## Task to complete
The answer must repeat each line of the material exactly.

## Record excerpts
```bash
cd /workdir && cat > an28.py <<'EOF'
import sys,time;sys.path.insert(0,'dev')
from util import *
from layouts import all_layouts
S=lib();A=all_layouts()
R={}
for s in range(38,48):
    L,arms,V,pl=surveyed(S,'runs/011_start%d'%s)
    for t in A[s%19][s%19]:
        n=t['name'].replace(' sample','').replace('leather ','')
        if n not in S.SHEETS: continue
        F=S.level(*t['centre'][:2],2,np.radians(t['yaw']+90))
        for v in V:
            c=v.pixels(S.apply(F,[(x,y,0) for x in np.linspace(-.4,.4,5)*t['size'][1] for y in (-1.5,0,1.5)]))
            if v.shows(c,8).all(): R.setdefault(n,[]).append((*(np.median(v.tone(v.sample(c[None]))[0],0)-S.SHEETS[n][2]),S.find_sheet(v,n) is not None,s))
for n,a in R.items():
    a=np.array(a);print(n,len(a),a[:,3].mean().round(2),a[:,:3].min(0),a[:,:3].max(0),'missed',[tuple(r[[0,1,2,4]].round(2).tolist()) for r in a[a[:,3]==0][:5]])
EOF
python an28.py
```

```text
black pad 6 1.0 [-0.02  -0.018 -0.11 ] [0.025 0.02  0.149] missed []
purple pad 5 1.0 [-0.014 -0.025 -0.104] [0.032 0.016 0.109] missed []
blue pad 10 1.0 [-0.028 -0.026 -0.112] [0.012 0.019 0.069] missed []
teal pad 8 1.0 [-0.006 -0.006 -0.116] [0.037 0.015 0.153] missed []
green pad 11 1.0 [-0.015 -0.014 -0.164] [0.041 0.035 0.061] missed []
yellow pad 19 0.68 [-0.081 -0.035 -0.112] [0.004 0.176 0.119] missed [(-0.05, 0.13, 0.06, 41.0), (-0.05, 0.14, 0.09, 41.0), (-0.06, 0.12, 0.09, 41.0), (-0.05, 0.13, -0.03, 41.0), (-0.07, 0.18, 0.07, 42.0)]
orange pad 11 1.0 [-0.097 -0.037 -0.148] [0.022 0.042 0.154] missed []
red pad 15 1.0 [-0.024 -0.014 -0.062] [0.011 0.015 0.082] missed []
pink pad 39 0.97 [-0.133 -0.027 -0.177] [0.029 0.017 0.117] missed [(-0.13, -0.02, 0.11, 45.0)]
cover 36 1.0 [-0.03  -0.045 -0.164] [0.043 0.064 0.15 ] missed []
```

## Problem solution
```bash
cd /workdir && cat > an28.py <<'EOF'
import sys,time;sys.path.insert(0,'dev')
from util import *
from layouts import all_layouts
S=lib();A=all_layouts()
R={}
for s in range(38,48):
    L,arms,V,pl=surveyed(S,'runs/011_start%d'%s)
    for t in A[s%19][s%19]:
        n=t['name'].replace(' sample','').replace('leather ','')
        if n not in S.SHEETS: continue
        F=S.level(*t['centre'][:2],2,np.radians(t['yaw']+90))
        for v in V:
            c=v.pixels(S.apply(F,[(x,y,0) for x in np.linspace(-.4,.4,5)*t['size'][1] for y in (-1.5,0,1.5)]))
            if v.shows(c,8).all(): R.setdefault(n,[]).append((*(np.median(v.tone(v.sample(c[None]))[0],0)-S.SHEETS[n][2]),S.find_sheet(v,n) is not None,s))
for n,a in R.items():
    a=np.array(a);print(n,len(a),a[:,3].mean().round(2),a[:,:3].min(0),a[:,:3].max(0),'missed',[tuple(r[[0,1,2,4]].round(2).tolist()) for r in a[a[:,3]==0][:5]])
EOF
python an28.py
```

```text
black pad 6 1.0 [-0.02  -0.018 -0.11 ] [0.025 0.02  0.149] missed []
purple pad 5 1.0 [-0.014 -0.025 -0.104] [0.032 0.016 0.109] missed []
blue pad 10 1.0 [-0.028 -0.026 -0.112] [0.012 0.019 0.069] missed []
teal pad 8 1.0 [-0.006 -0.006 -0.116] [0.037 0.015 0.153] missed []
green pad 11 1.0 [-0.015 -0.014 -0.164] [0.041 0.035 0.061] missed []
yellow pad 19 0.68 [-0.081 -0.035 -0.112] [0.004 0.176 0.119] missed [(-0.05, 0.13, 0.06, 41.0), (-0.05, 0.14, 0.09, 41.0), (-0.06, 0.12, 0.09, 41.0), (-0.05, 0.13, -0.03, 41.0), (-0.07, 0.18, 0.07, 42.0)]
orange pad 11 1.0 [-0.097 -0.037 -0.148] [0.022 0.042 0.154] missed []
red pad 15 1.0 [-0.024 -0.014 -0.062] [0.011 0.015 0.082] missed []
pink pad 39 0.97 [-0.133 -0.027 -0.177] [0.029 0.017 0.117] missed [(-0.13, -0.02, 0.11, 45.0)]
cover 36 1.0 [-0.03  -0.045 -0.164] [0.043 0.064 0.15 ] missed []
```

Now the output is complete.